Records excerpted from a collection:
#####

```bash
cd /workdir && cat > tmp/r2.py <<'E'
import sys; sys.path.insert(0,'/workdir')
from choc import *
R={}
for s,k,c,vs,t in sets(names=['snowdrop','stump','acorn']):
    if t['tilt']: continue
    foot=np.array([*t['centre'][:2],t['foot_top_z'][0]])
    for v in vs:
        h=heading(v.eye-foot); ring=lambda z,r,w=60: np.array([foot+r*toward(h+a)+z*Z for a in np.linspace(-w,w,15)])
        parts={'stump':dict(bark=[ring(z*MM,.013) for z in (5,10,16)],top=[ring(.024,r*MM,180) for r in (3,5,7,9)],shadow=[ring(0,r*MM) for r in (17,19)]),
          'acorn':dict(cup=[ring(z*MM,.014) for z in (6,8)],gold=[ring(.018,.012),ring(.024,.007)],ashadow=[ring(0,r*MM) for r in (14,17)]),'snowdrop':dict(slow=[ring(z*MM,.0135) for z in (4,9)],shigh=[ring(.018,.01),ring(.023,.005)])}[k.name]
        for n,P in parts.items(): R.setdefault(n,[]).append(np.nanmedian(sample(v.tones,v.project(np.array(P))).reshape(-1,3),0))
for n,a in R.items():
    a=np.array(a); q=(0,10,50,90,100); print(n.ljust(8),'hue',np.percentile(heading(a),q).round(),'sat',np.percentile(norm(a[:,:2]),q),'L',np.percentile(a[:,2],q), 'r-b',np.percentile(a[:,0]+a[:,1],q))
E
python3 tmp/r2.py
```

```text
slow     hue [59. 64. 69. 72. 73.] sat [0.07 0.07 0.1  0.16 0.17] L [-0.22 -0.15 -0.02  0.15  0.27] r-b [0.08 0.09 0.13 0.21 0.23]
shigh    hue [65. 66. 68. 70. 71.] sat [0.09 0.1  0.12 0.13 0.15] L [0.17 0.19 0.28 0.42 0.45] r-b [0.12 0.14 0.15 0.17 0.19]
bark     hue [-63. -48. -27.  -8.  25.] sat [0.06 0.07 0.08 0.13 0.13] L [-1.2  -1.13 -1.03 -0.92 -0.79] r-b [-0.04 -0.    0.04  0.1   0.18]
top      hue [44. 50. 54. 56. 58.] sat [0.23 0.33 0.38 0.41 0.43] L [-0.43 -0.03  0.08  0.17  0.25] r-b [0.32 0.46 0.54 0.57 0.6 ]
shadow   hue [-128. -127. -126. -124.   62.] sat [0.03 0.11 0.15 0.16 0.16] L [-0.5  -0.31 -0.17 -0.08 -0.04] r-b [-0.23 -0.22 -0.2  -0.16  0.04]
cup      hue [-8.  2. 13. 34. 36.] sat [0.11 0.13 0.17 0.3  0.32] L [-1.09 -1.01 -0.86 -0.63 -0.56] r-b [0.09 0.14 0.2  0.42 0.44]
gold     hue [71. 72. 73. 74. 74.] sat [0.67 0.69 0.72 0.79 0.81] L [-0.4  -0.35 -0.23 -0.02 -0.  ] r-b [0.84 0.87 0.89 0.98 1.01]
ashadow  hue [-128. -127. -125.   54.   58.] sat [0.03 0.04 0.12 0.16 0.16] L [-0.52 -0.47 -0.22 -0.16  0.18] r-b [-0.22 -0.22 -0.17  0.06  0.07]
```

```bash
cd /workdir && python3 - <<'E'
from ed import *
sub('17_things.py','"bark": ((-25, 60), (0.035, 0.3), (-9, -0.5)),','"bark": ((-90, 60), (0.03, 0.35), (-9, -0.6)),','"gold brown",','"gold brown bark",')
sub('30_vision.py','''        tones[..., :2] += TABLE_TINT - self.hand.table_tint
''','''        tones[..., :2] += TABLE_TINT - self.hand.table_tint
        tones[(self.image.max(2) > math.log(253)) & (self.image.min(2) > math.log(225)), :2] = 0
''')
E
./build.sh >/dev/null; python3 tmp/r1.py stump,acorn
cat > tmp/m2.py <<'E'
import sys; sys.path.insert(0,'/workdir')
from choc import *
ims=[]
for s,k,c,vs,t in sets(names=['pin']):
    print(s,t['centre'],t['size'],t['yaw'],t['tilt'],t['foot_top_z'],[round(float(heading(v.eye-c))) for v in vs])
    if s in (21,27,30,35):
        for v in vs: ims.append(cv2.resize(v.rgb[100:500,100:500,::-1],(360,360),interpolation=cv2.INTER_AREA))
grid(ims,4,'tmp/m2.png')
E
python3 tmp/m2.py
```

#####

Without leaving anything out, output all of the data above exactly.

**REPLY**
```bash
cd /workdir && cat > tmp/r2.py <<'E'
import sys; sys.path.insert(0,'/workdir')
from choc import *
R={}
for s,k,c,vs,t in sets(names=['snowdrop','stump','acorn']):
    if t['tilt']: continue
    foot=np.array([*t['centre'][:2],t['foot_top_z'][0]])
    for v in vs:
        h=heading(v.eye-foot); ring=lambda z,r,w=60: np.array([foot+r*toward(h+a)+z*Z for a in np.linspace(-w,w,15)])
        parts={'stump':dict(bark=[ring(z*MM,.013) for z in (5,10,16)],top=[ring(.024,r*MM,180) for r in (3,5,7,9)],shadow=[ring(0,r*MM) for r in (17,19)]),
          'acorn':dict(cup=[ring(z*MM,.014) for z in (6,8)],gold=[ring(.018,.012),ring(.024,.007)],ashadow=[ring(0,r*MM) for r in (14,17)]),'snowdrop':dict(slow=[ring(z*MM,.0135) for z in (4,9)],shigh=[ring(.018,.01),ring(.023,.005)])}[k.name]
        for n,P in parts.items(): R.setdefault(n,[]).append(np.nanmedian(sample(v.tones,v.project(np.array(P))).reshape(-1,3),0))
for n,a in R.items():
    a=np.array(a); q=(0,10,50,90,100); print(n.ljust(8),'hue',np.percentile(heading(a),q).round(),'sat',np.percentile(norm(a[:,:2]),q),'L',np.percentile(a[:,2],q), 'r-b',np.percentile(a[:,0]+a[:,1],q))
E
python3 tmp/r2.py
```

```text
slow     hue [59. 64. 69. 72. 73.] sat [0.07 0.07 0.1  0.16 0.17] L [-0.22 -0.15 -0.02  0.15  0.27] r-b [0.08 0.09 0.13 0.21 0.23]
shigh    hue [65. 66. 68. 70. 71.] sat [0.09 0.1  0.12 0.13 0.15] L [0.17 0.19 0.28 0.42 0.45] r-b [0.12 0.14 0.15 0.17 0.19]
bark     hue [-63. -48. -27.  -8.  25.] sat [0.06 0.07 0.08 0.13 0.13] L [-1.2  -1.13 -1.03 -0.92 -0.79] r-b [-0.04 -0.    0.04  0.1   0.18]
top      hue [44. 50. 54. 56. 58.] sat [0.23 0.33 0.38 0.41 0.43] L [-0.43 -0.03  0.08  0.17  0.25] r-b [0.32 0.46 0.54 0.57 0.6 ]
shadow   hue [-128. -127. -126. -124.   62.] sat [0.03 0.11 0.15 0.16 0.16] L [-0.5  -0.31 -0.17 -0.08 -0.04] r-b [-0.23 -0.22 -0.2  -0.16  0.04]
cup      hue [-8.  2. 13. 34. 36.] sat [0.11 0.13 0.17 0.3  0.32] L [-1.09 -1.01 -0.86 -0.63 -0.56] r-b [0.09 0.14 0.2  0.42 0.44]
gold     hue [71. 72. 73. 74. 74.] sat [0.67 0.69 0.72 0.79 0.81] L [-0.4  -0.35 -0.23 -0.02 -0.  ] r-b [0.84 0.87 0.89 0.98 1.01]
ashadow  hue [-128. -127. -125.   54.   58.] sat [0.03 0.04 0.12 0.16 0.16] L [-0.52 -0.47 -0.22 -0.16  0.18] r-b [-0.22 -0.22 -0.17  0.06  0.07]
```

```bash
cd /workdir && python3 - <<'E'
from ed import *
sub('17_things.py','"bark": ((-25, 60), (0.035, 0.3), (-9, -0.5)),','"bark": ((-90, 60), (0.03, 0.35), (-9, -0.6)),','"gold brown",','"gold brown bark",')
sub('30_vision.py','''        tones[..., :2] += TABLE_TINT - self.hand.table_tint
''','''        tones[..., :2] += TABLE_TINT - self.hand.table_tint
        tones[(self.image.max(2) > math.log(253)) & (self.image.min(2) > math.log(225)), :2] = 0
''')
E
./build.sh >/dev/null; python3 tmp/r1.py stump,acorn
cat > tmp/m2.py <<'E'
import sys; sys.path.insert(0,'/workdir')
from choc import *
ims=[]
for s,k,c,vs,t in sets(names=['pin']):
    print(s,t['centre'],t['size'],t['yaw'],t['tilt'],t['foot_top_z'],[round(float(heading(v.eye-c))) for v in vs])
    if s in (21,27,30,35):
        for v in vs: ims.append(cv2.resize(v.rgb[100:500,100:500,::-1],(360,360),interpolation=cv2.INTER_AREA))
grid(ims,4,'tmp/m2.png')
E
python3 tmp/m2.py
```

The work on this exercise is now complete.